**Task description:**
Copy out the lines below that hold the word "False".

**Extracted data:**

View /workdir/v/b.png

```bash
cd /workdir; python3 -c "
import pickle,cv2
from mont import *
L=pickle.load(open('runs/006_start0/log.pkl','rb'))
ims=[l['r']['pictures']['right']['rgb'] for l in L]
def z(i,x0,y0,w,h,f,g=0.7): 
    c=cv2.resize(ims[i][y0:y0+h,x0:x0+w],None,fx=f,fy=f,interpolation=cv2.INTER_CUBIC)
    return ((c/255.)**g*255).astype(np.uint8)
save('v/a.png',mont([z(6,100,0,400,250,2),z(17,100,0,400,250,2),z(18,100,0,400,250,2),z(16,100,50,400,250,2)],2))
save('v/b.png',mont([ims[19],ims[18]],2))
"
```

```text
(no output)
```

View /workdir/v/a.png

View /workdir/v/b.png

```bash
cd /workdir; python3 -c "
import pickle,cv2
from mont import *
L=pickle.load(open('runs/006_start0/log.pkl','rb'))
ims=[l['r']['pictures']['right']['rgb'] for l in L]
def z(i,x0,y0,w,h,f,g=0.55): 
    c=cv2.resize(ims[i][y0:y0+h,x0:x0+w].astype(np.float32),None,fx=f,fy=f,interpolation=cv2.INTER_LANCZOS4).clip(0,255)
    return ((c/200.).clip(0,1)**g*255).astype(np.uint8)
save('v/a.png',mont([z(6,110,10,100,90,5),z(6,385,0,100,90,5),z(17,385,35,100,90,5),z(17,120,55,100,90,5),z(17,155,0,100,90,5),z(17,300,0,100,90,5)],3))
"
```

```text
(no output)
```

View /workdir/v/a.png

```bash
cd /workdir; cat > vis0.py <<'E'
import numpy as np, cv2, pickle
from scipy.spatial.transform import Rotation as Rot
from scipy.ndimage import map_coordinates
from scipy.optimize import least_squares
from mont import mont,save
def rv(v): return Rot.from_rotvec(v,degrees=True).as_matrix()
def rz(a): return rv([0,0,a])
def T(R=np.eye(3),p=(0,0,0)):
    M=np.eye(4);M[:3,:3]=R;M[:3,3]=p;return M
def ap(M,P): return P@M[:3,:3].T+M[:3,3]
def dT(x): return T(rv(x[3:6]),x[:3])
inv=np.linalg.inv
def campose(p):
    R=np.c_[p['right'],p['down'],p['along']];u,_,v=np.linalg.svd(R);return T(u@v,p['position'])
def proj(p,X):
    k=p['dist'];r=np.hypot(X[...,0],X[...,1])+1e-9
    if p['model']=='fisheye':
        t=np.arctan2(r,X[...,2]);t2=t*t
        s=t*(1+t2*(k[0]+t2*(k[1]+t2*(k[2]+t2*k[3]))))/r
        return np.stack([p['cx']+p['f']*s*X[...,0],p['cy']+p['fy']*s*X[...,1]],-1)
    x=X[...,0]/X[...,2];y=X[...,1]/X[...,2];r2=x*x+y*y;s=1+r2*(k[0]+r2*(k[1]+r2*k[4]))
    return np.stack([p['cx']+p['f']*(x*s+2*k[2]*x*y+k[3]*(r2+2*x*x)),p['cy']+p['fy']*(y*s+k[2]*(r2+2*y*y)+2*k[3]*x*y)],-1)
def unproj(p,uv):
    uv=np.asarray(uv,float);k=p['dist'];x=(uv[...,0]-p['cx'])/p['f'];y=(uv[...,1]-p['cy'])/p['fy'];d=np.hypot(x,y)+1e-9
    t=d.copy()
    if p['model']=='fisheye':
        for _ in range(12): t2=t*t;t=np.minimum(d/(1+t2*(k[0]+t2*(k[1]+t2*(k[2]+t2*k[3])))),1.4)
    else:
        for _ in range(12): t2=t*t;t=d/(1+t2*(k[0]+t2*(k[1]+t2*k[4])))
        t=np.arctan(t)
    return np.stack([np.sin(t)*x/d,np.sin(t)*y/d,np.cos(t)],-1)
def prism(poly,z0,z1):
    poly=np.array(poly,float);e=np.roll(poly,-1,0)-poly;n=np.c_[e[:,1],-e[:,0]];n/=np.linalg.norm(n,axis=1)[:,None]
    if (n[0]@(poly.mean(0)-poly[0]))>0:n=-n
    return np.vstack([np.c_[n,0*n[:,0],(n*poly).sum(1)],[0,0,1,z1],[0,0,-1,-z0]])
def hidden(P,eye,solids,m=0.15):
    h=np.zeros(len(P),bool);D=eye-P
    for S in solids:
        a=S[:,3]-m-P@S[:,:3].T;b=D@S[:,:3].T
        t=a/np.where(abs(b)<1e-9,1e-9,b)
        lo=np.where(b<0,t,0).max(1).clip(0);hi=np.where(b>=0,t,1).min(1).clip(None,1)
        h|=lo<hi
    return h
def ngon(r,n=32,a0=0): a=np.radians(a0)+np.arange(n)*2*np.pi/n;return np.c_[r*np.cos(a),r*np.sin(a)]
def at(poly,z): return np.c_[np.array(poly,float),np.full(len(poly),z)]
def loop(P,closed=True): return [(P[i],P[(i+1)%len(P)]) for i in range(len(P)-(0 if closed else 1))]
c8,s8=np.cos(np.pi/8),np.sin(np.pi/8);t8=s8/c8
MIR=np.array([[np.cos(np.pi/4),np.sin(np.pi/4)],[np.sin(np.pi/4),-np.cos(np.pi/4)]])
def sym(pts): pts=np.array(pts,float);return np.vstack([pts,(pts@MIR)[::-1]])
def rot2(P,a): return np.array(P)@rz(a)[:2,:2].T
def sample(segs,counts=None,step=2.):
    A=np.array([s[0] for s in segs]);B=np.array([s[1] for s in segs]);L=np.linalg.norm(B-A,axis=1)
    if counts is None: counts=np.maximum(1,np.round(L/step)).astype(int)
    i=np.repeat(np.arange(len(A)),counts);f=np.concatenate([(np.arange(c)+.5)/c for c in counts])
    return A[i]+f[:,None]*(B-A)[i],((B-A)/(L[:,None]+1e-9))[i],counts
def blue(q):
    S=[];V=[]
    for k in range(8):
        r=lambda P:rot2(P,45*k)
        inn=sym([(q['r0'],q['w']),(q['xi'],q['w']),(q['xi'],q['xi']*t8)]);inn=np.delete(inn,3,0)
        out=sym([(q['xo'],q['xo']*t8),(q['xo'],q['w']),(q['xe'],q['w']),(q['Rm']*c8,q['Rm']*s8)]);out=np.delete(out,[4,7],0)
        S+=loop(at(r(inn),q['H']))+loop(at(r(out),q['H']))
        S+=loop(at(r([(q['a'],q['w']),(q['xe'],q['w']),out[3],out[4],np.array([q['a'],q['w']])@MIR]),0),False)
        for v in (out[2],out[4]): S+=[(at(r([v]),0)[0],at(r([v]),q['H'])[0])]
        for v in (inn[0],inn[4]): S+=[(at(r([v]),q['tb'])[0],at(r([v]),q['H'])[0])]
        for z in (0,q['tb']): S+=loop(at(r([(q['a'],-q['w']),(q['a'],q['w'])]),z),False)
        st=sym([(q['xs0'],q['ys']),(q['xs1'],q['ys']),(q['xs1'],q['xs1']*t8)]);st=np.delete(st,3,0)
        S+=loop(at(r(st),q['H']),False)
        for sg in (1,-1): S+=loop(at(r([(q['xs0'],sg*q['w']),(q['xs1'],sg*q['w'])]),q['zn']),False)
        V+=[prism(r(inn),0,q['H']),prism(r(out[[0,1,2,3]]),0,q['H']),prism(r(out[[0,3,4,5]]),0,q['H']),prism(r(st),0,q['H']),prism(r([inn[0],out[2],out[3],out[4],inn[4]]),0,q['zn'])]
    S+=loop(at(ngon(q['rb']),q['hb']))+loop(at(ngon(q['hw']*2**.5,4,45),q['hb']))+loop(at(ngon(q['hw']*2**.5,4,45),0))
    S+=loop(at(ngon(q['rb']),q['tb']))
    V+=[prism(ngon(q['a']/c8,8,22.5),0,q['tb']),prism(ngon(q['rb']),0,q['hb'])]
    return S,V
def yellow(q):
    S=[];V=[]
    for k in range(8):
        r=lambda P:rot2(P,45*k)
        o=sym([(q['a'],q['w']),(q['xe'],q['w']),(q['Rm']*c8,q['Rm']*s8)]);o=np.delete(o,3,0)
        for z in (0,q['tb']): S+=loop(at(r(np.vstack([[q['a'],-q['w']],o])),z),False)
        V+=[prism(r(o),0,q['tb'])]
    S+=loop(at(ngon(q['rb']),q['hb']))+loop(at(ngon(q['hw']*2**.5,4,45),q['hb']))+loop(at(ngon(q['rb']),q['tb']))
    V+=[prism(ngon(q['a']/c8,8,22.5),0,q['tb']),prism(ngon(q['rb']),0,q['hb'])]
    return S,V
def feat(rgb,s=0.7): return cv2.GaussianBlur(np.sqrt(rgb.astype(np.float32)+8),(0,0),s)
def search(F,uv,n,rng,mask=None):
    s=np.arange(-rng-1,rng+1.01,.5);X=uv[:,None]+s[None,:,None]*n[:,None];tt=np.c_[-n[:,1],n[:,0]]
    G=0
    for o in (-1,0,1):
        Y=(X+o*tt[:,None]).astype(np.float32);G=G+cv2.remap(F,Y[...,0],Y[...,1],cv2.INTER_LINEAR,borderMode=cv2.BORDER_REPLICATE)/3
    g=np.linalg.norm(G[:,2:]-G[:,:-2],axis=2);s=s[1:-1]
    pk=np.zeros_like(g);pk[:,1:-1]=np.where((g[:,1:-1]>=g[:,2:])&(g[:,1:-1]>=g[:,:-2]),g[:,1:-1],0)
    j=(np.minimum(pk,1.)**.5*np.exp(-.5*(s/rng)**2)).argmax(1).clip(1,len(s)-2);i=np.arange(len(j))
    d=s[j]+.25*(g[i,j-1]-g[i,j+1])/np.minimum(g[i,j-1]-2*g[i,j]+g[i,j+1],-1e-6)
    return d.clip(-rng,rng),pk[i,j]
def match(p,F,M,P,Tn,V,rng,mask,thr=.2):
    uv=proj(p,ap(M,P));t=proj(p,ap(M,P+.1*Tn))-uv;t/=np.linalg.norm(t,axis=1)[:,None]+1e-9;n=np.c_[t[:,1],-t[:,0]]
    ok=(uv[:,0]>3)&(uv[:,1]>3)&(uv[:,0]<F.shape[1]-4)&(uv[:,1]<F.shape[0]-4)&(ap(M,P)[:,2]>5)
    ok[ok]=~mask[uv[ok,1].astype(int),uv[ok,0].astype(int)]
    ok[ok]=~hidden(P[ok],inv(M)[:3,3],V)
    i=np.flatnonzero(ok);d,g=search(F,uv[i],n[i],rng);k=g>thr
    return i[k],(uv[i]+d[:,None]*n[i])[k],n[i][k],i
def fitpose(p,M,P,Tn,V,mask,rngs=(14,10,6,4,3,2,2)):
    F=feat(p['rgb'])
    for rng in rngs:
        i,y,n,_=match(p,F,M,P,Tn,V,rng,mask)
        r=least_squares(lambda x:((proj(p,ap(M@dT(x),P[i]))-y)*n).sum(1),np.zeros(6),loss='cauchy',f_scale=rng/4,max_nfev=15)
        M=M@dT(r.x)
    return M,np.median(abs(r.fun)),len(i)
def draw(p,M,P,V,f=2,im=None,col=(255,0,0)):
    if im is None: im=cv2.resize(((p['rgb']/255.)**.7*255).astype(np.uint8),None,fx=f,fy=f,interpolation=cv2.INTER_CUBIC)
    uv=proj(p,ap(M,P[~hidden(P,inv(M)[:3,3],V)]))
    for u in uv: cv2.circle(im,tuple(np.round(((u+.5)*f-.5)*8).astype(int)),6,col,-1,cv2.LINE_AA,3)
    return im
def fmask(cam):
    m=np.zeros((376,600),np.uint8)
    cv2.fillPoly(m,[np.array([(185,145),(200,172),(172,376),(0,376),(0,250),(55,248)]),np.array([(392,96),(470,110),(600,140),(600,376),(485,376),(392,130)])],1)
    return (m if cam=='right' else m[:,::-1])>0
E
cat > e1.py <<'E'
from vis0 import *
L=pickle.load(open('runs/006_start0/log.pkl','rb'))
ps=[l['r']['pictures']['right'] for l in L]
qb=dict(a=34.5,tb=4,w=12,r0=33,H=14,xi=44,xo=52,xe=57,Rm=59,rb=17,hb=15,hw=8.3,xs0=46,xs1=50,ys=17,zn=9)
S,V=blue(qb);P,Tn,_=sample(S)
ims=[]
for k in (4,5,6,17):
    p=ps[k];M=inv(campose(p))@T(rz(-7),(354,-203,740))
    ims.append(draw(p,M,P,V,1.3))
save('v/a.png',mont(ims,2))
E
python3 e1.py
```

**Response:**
        S+=loop(at(r([(q['a'],q['w']),(q['xe'],q['w']),out[3],out[4],np.array([q['a'],q['w']])@MIR]),0),False)
        for z in (0,q['tb']): S+=loop(at(r([(q['a'],-q['w']),(q['a'],q['w'])]),z),False)
        S+=loop(at(r(st),q['H']),False)
        for sg in (1,-1): S+=loop(at(r([(q['xs0'],sg*q['w']),(q['xs1'],sg*q['w'])]),q['zn']),False)
        for z in (0,q['tb']): S+=loop(at(r(np.vstack([[q['a'],-q['w']],o])),z),False)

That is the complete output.